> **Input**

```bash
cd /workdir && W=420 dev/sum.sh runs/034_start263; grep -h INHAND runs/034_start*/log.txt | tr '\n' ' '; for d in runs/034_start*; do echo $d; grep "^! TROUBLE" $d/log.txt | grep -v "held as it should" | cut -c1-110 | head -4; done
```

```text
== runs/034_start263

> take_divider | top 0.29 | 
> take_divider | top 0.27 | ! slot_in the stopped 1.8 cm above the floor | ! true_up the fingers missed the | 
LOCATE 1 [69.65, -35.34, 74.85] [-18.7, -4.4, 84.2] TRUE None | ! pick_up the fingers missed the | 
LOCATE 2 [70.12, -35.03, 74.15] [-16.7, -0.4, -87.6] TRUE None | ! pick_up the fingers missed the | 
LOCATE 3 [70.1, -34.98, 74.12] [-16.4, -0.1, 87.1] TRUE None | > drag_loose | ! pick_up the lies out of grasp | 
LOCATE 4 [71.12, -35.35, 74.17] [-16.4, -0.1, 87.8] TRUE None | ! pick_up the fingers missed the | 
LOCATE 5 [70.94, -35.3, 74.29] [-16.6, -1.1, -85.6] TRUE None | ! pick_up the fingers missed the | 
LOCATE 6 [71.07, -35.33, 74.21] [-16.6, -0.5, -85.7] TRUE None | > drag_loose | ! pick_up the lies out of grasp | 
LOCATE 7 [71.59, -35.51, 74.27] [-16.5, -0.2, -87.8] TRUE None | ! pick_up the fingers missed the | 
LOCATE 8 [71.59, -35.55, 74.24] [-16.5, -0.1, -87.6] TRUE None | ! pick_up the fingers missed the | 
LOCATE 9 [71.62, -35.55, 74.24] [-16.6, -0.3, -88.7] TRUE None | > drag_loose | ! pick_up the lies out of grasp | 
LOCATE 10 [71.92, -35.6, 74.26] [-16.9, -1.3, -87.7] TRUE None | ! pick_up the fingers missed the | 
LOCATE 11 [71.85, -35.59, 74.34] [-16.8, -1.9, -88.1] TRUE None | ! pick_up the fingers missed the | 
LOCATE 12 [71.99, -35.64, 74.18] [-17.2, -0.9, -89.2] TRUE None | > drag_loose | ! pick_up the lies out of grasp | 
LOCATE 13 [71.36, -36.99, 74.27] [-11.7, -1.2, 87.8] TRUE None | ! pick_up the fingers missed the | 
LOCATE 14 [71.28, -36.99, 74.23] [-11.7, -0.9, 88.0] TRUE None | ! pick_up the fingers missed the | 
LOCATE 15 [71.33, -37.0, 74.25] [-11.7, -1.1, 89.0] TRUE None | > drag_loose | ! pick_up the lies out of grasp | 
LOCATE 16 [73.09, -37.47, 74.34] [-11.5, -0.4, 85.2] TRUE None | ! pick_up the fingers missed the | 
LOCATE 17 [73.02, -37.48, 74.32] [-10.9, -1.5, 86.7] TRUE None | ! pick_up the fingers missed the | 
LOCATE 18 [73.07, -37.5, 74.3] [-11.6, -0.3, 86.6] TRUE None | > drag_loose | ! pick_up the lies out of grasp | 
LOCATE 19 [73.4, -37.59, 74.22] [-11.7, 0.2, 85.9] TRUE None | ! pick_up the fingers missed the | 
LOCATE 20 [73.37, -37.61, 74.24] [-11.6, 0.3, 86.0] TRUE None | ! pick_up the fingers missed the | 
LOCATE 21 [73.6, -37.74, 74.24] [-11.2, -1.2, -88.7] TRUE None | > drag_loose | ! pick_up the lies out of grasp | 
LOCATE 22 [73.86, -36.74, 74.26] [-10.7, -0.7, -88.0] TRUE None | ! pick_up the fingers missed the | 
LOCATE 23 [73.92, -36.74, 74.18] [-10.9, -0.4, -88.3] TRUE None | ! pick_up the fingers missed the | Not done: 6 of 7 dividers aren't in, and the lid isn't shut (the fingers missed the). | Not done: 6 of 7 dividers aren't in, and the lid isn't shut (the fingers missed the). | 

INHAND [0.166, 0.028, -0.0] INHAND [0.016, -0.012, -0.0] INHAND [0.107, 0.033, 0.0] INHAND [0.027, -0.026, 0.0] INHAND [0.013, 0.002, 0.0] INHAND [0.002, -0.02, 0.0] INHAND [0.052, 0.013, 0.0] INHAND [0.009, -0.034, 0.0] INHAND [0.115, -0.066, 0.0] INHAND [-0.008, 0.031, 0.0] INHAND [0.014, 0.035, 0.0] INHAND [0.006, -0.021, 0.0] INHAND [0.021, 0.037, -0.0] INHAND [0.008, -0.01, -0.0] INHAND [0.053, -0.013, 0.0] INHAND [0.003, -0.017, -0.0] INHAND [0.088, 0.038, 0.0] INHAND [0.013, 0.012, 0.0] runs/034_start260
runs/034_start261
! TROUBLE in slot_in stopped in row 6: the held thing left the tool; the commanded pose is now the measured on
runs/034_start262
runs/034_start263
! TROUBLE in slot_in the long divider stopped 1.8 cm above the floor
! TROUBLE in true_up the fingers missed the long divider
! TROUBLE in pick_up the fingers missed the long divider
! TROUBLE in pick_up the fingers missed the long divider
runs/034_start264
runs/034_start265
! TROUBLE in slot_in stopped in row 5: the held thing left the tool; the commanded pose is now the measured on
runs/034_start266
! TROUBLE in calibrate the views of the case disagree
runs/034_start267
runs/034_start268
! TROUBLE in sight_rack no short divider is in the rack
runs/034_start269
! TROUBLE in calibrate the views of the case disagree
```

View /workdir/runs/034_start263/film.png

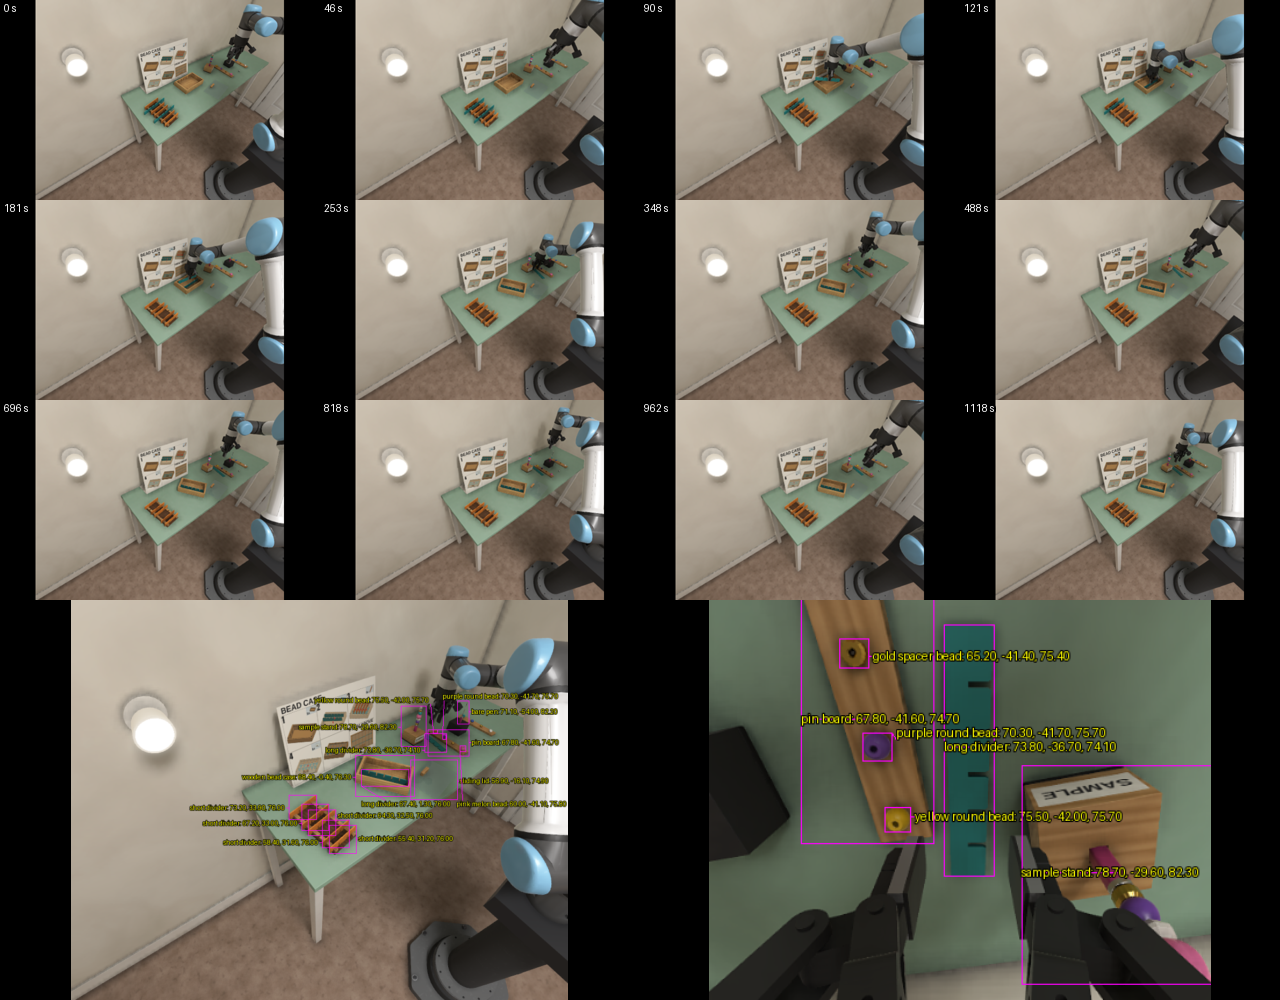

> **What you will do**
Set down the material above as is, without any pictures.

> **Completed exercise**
```bash
cd /workdir && W=420 dev/sum.sh runs/034_start263; grep -h INHAND runs/034_start*/log.txt | tr '\n' ' '; for d in runs/034_start*; do echo $d; grep "^! TROUBLE" $d/log.txt | grep -v "held as it should" | cut -c1-110 | head -4; done
```

```text
== runs/034_start263

> take_divider | top 0.29 | 
> take_divider | top 0.27 | ! slot_in the stopped 1.8 cm above the floor | ! true_up the fingers missed the | 
LOCATE 1 [69.65, -35.34, 74.85] [-18.7, -4.4, 84.2] TRUE None | ! pick_up the fingers missed the | 
LOCATE 2 [70.12, -35.03, 74.15] [-16.7, -0.4, -87.6] TRUE None | ! pick_up the fingers missed the | 
LOCATE 3 [70.1, -34.98, 74.12] [-16.4, -0.1, 87.1] TRUE None | > drag_loose | ! pick_up the lies out of grasp | 
LOCATE 4 [71.12, -35.35, 74.17] [-16.4, -0.1, 87.8] TRUE None | ! pick_up the fingers missed the | 
LOCATE 5 [70.94, -35.3, 74.29] [-16.6, -1.1, -85.6] TRUE None | ! pick_up the fingers missed the | 
LOCATE 6 [71.07, -35.33, 74.21] [-16.6, -0.5, -85.7] TRUE None | > drag_loose | ! pick_up the lies out of grasp | 
LOCATE 7 [71.59, -35.51, 74.27] [-16.5, -0.2, -87.8] TRUE None | ! pick_up the fingers missed the | 
LOCATE 8 [71.59, -35.55, 74.24] [-16.5, -0.1, -87.6] TRUE None | ! pick_up the fingers missed the | 
LOCATE 9 [71.62, -35.55, 74.24] [-16.6, -0.3, -88.7] TRUE None | > drag_loose | ! pick_up the lies out of grasp | 
LOCATE 10 [71.92, -35.6, 74.26] [-16.9, -1.3, -87.7] TRUE None | ! pick_up the fingers missed the | 
LOCATE 11 [71.85, -35.59, 74.34] [-16.8, -1.9, -88.1] TRUE None | ! pick_up the fingers missed the | 
LOCATE 12 [71.99, -35.64, 74.18] [-17.2, -0.9, -89.2] TRUE None | > drag_loose | ! pick_up the lies out of grasp | 
LOCATE 13 [71.36, -36.99, 74.27] [-11.7, -1.2, 87.8] TRUE None | ! pick_up the fingers missed the | 
LOCATE 14 [71.28, -36.99, 74.23] [-11.7, -0.9, 88.0] TRUE None | ! pick_up the fingers missed the | 
LOCATE 15 [71.33, -37.0, 74.25] [-11.7, -1.1, 89.0] TRUE None | > drag_loose | ! pick_up the lies out of grasp | 
LOCATE 16 [73.09, -37.47, 74.34] [-11.5, -0.4, 85.2] TRUE None | ! pick_up the fingers missed the | 
LOCATE 17 [73.02, -37.48, 74.32] [-10.9, -1.5, 86.7] TRUE None | ! pick_up the fingers missed the | 
LOCATE 18 [73.07, -37.5, 74.3] [-11.6, -0.3, 86.6] TRUE None | > drag_loose | ! pick_up the lies out of grasp | 
LOCATE 19 [73.4, -37.59, 74.22] [-11.7, 0.2, 85.9] TRUE None | ! pick_up the fingers missed the | 
LOCATE 20 [73.37, -37.61, 74.24] [-11.6, 0.3, 86.0] TRUE None | ! pick_up the fingers missed the | 
LOCATE 21 [73.6, -37.74, 74.24] [-11.2, -1.2, -88.7] TRUE None | > drag_loose | ! pick_up the lies out of grasp | 
LOCATE 22 [73.86, -36.74, 74.26] [-10.7, -0.7, -88.0] TRUE None | ! pick_up the fingers missed the | 
LOCATE 23 [73.92, -36.74, 74.18] [-10.9, -0.4, -88.3] TRUE None | ! pick_up the fingers missed the | Not done: 6 of 7 dividers aren't in, and the lid isn't shut (the fingers missed the). | Not done: 6 of 7 dividers aren't in, and the lid isn't shut (the fingers missed the). | 

INHAND [0.166, 0.028, -0.0] INHAND [0.016, -0.012, -0.0] INHAND [0.107, 0.033, 0.0] INHAND [0.027, -0.026, 0.0] INHAND [0.013, 0.002, 0.0] INHAND [0.002, -0.02, 0.0] INHAND [0.052, 0.013, 0.0] INHAND [0.009, -0.034, 0.0] INHAND [0.115, -0.066, 0.0] INHAND [-0.008, 0.031, 0.0] INHAND [0.014, 0.035, 0.0] INHAND [0.006, -0.021, 0.0] INHAND [0.021, 0.037, -0.0] INHAND [0.008, -0.01, -0.0] INHAND [0.053, -0.013, 0.0] INHAND [0.003, -0.017, -0.0] INHAND [0.088, 0.038, 0.0] INHAND [0.013, 0.012, 0.0] runs/034_start260
runs/034_start261
! TROUBLE in slot_in stopped in row 6: the held thing left the tool; the commanded pose is now the measured on
runs/034_start262
runs/034_start263
! TROUBLE in slot_in the long divider stopped 1.8 cm above the floor
! TROUBLE in true_up the fingers missed the long divider
! TROUBLE in pick_up the fingers missed the long divider
! TROUBLE in pick_up the fingers missed the long divider
runs/034_start264
runs/034_start265
! TROUBLE in slot_in stopped in row 5: the held thing left the tool; the commanded pose is now the measured on
runs/034_start266
! TROUBLE in calibrate the views of the case disagree
runs/034_start267
runs/034_start268
! TROUBLE in sight_rack no short divider is in the rack
runs/034_start269
! TROUBLE in calibrate the views of the case disagree
```

View /workdir/runs/034_start263/film.png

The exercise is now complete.